The school itself is a colectivo of women . Another school, the Latin-American language school are the men who broke off from them 4 years ago. I would love to know that story, but alas, my Spanish can not handle it. I walk on the beach and swim every day and that as you can imagine is wonderful but my room is tiny and hot and yesterday we chased a huge crab out from under the bed. The bugs have been miserable this summer and sunscreen and repellent are my cologne of choice these days.
Wish me luck on getting myself to Ometepe by MYSELF( what am I thinking!!!!) I look forward to the comforts of my wonderful home July 17th. I expect that it will be more difficult if not impossible to find internet as easily as here so with love I say Hasta Luego.
Love you,
Ro/Mom

Students from Si A La Vida


Hello family,
Jim(Jamie)(Hi Jim) is in Managua picking up Patrick from the airport and I am studying this week , by myself at Language School in San Juan del Sur. Jim and Patrick will spend the week at Ometepe and I will join them on the 30th.
As you know, I am very dependent on Jim while we travel and so this is a huge change for me. Language school is hard, exhausting work but I have a bit of new hope that I can actually learn this language, even at my grand age!! My teacher is patient and
fun and just the perfect match for me. I am reading Pinocchio in Spanish and it helps that I know the story as it is in all these Tenses of which I am clueless.
After class, I had lunch at my house with the other 3 language Students living there and the mother of the house.

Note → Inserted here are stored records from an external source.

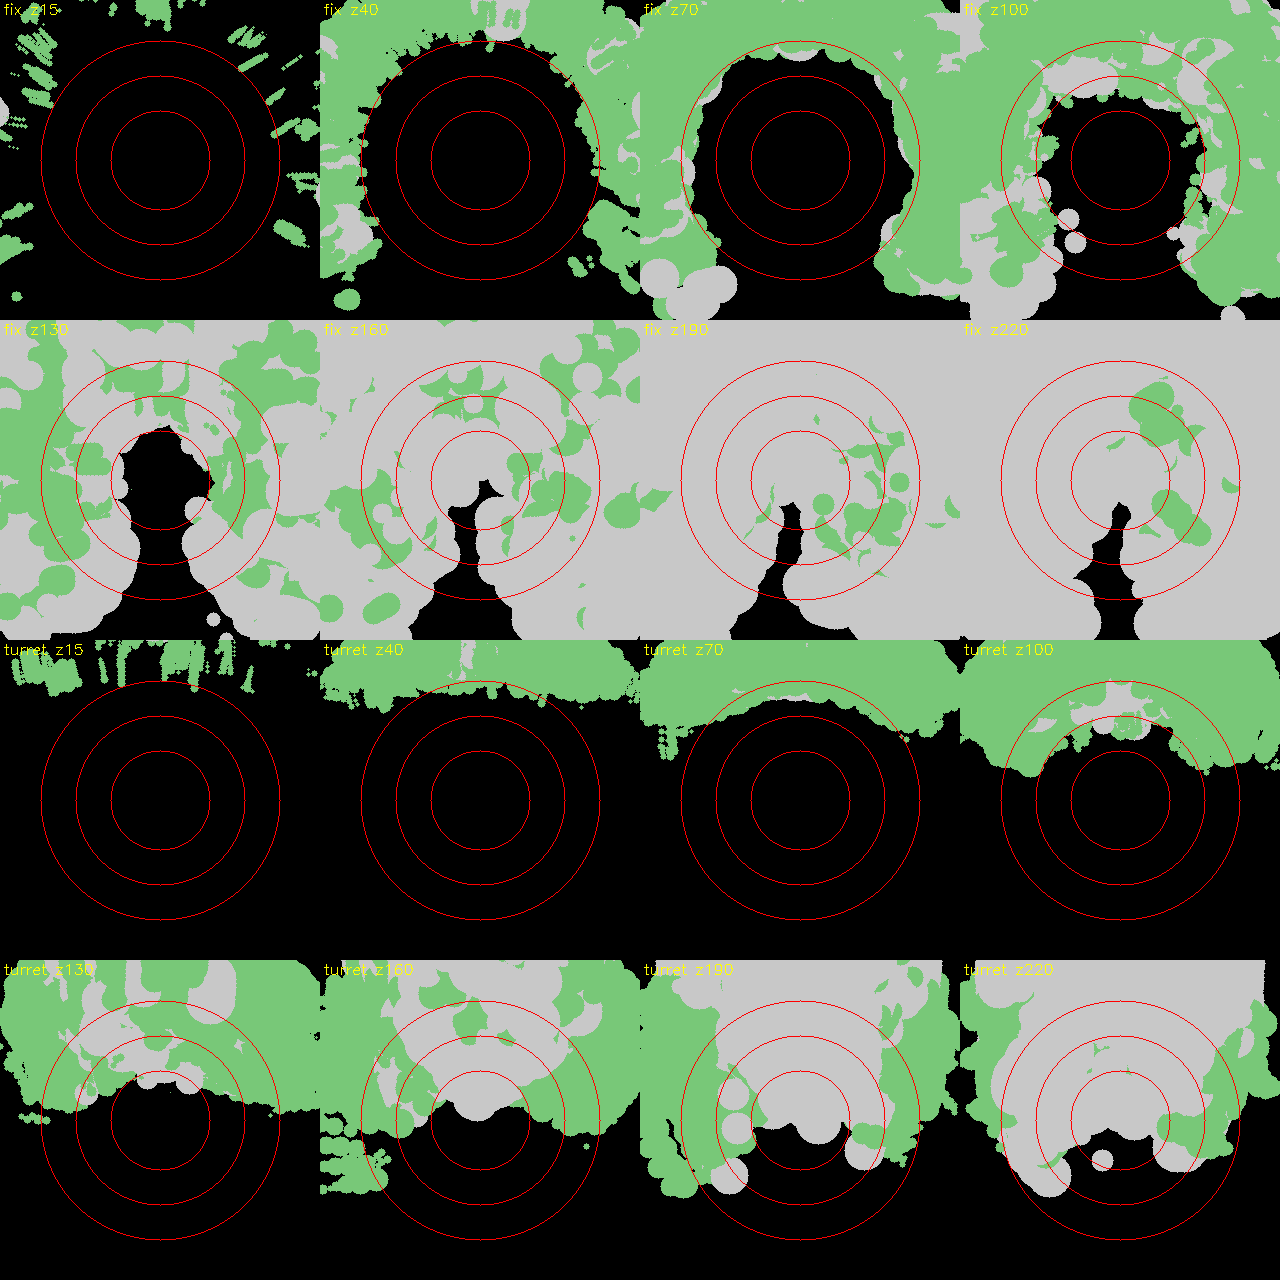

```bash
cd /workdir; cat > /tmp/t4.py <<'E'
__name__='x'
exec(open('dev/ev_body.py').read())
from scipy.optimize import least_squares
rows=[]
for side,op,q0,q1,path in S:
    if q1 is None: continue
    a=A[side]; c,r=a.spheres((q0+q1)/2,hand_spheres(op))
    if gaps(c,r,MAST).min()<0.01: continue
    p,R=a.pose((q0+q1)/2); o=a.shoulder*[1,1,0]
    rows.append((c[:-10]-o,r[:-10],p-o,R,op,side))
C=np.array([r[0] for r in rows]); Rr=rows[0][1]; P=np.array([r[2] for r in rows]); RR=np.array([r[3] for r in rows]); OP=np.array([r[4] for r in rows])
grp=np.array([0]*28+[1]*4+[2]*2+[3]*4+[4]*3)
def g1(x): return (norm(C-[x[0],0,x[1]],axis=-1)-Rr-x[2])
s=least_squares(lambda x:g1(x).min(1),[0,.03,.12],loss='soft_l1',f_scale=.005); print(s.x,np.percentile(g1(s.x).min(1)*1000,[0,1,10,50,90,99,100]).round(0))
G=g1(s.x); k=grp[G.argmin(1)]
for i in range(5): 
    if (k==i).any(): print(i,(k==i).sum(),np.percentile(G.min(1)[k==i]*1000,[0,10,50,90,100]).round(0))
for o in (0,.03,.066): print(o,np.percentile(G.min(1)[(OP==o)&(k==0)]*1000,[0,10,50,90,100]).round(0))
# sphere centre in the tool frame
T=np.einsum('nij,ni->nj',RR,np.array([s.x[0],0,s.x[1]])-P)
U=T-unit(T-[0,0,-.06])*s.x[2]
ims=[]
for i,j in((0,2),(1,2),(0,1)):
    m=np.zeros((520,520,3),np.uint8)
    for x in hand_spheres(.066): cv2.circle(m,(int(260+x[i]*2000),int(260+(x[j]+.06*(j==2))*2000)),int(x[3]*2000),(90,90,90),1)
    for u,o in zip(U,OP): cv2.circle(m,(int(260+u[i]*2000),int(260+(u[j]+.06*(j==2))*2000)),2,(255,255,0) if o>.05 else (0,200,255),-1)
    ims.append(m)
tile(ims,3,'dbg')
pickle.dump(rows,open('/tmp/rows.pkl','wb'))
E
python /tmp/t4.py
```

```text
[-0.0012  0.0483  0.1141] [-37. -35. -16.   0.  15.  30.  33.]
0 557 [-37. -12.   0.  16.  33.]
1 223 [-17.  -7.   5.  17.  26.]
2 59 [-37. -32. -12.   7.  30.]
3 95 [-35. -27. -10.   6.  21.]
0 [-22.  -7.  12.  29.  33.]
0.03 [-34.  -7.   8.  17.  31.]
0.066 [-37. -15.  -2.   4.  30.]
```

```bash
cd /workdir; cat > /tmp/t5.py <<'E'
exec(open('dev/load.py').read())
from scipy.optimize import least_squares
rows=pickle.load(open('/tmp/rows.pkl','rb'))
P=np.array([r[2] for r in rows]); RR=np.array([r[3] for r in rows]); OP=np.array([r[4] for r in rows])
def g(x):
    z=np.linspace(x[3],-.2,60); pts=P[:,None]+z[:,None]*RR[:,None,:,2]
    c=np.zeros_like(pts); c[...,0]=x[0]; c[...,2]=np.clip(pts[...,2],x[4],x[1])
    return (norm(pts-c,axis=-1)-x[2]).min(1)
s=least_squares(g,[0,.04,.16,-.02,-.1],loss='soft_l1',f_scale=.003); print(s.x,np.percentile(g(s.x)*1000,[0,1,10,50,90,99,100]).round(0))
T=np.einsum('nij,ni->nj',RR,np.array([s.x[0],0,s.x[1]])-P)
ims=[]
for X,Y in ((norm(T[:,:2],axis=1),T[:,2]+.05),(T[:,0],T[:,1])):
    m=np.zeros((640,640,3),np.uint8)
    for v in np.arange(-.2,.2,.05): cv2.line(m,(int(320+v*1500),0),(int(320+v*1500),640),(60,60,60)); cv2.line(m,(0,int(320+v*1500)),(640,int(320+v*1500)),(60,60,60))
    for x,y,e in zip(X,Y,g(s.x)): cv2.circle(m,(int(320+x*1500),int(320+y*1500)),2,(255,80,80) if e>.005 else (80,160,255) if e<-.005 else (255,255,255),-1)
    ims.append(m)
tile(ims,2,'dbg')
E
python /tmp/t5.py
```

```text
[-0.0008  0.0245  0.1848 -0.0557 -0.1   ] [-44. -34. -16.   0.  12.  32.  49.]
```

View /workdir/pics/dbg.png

The four of us just kept our mouths full to avoid any opportunity to be expected to reply to the mother except with smiles and nods and I can do that well. We were all just done!!
After lunch I walked to the beach with my homework and had a couple of
interesting encounters.
The first was with a 19 year old just finishing her 6 months study abroad and spending her last two weeks here. She approached me( unusual for young people to notice us 50
year olds but it is happening more) and asked me if I knew how to get to the lighthouse. Jim and I had done that trip last year and it was extremely difficult to find but we ended up talking and visiting for a time enjoying each others company.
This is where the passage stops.